I would give her a few days and then ask her if she told her H. If she has not then you should tell him. If she says that she has I would still contact him to make sure and to offer support.
Seriously, I would not rely on her word.
ME: 60 BS
HIM: 67 WH
Married: 35 years
D'Day: 10/29/10
in R 10 years and it's working but he is putting 200% into it (as he should) to make it right again.
The truth hurts, but I have never seen it cause the pain that lies do.
StillStanding1 ( member #40144) posted at 2:52 AM on Thursday, October 10th, 2013
I am so glad that you and Mr. WAM decided to give her a chance to fess up first. Better that it comes from her, IMO. But I agree that your H should follow up and offer support to BH. Then you will know that she DID tell her BH the truth. Her BH is going to need your support as he get t-boned with this. I think you can also be a friend to your BFF and try to help her de-fog and encourage her to help her BH through this. If she remains unremorseful and wants to stay with OM, it will get even more complicated than it is now.
Unfortunately, your friendships have already been irrevocably changed -- not by you or your H -- but by your BFF and the OM. They made decisions that put this whole thing in motion. There will be tremendous hurt and fallout from this. You know this, you've been through it.
It was really heartening to read that you and your BH are doing the right thing. While it is triggering him, I bet that in the end he will heal a little more by having dealt with this situation with the integrity and honesty that you want in your M and all your relationships. Glad you two are on a good path. Best of luck with all this. I will be thinking of you.... as will many SI'ers, I'm sure.

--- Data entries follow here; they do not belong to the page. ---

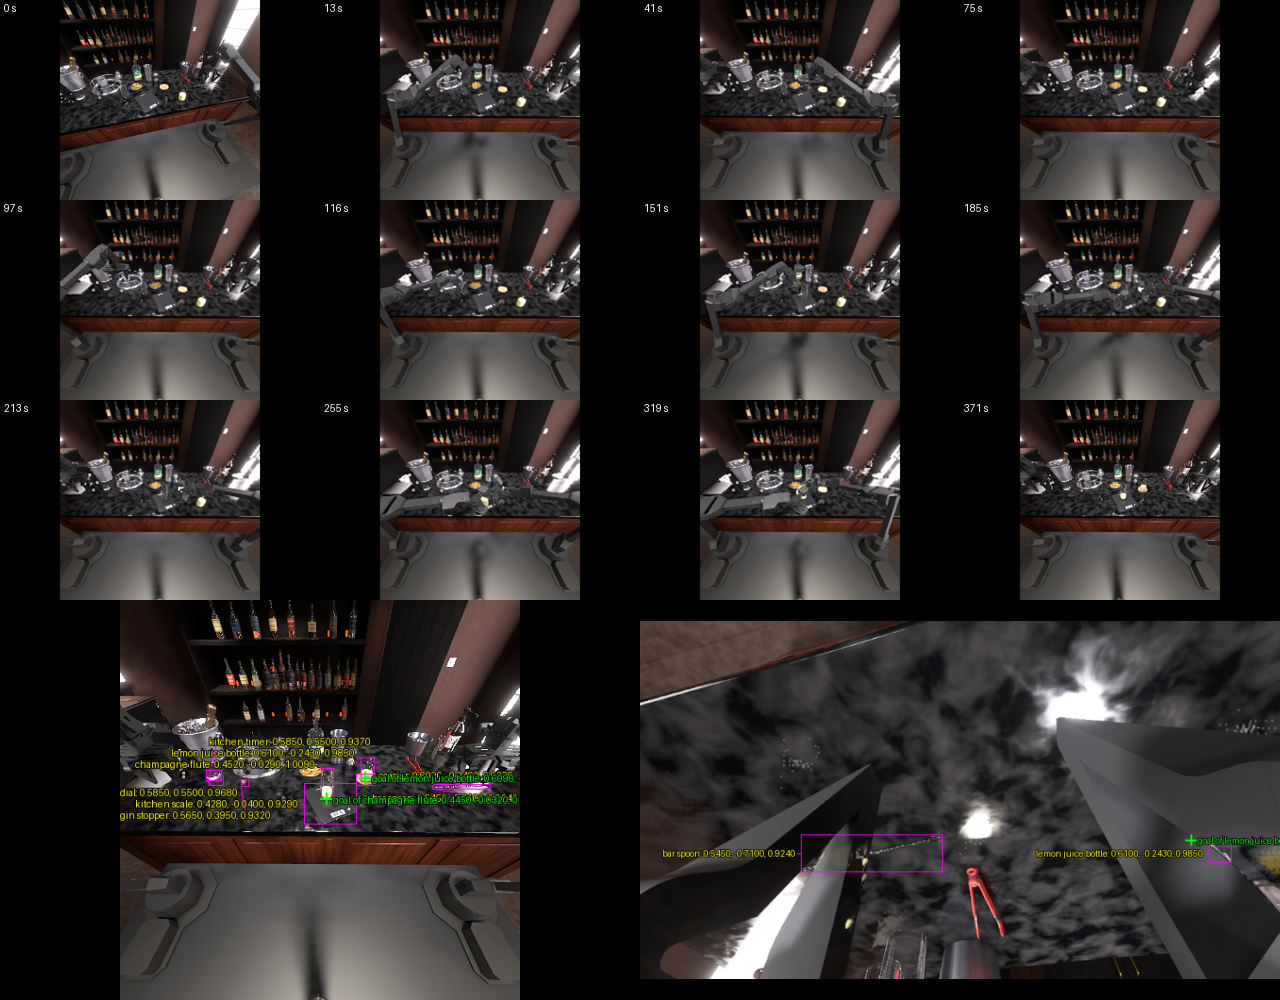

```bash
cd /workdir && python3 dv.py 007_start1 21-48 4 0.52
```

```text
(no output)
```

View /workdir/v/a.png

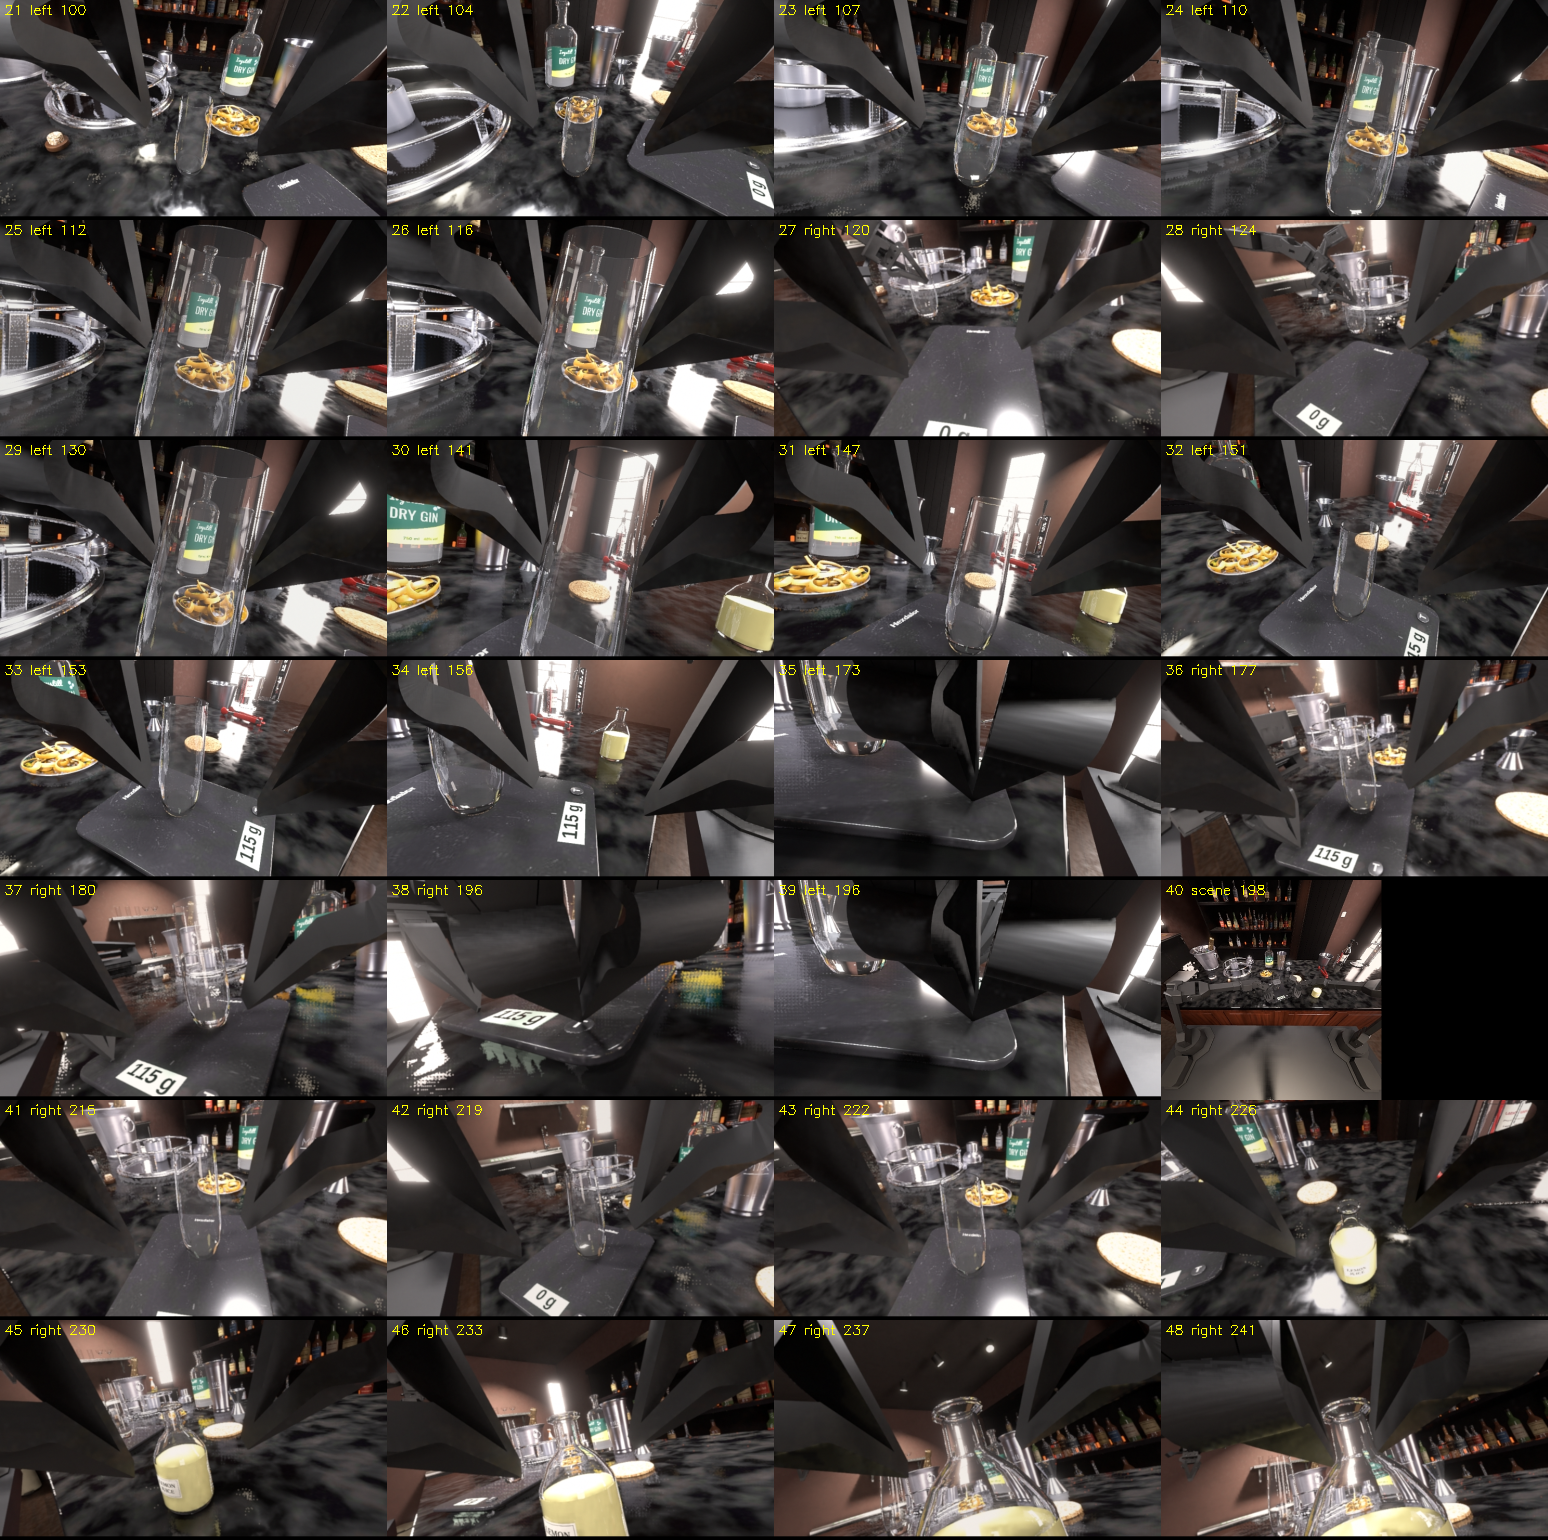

ETA: I would also be leery of talking to OM early... This gives BFF and OM a chance to sync stories. Encourage BFF to be HONEST. Tell her why this is important. Her BH has a right to the truth about his M and the right to make decisions based on the truth.
[This message edited by StillStanding1 at 8:55 PM, October 9th (Wednesday)]
Me: BS50s Him: WH50s
M 25 years - DD DS DS
LTA = 2+ yrs, Dday - 2/13, S for 1 year, now R
Clint ( member #11711) posted at 10:21 PM on Thursday, October 10th, 2013
I'm glad the trip was called off...good chance only 2 of em would've walked back out.
OptimisticWife ( member #36587) posted at 1:28 PM on Sunday, October 13th, 2013
Hi what_a_mess. I've been thinking about this thread a bit and wondering how things turned out?
I've been feeling pretty sad for your friends BH and also wondering how you and your H are holding up too?
Deeply Scared ( Administrator #2) posted at 2:22 PM on Sunday, October 13th, 2013
WAM...
I too have been thinking of you...I hope you're doing ok, I know it's a heavy load on you right now.
"Don't give up, the beginning is always the hardest." My Mom:)
My tolerance for stupid shit is getting less and less.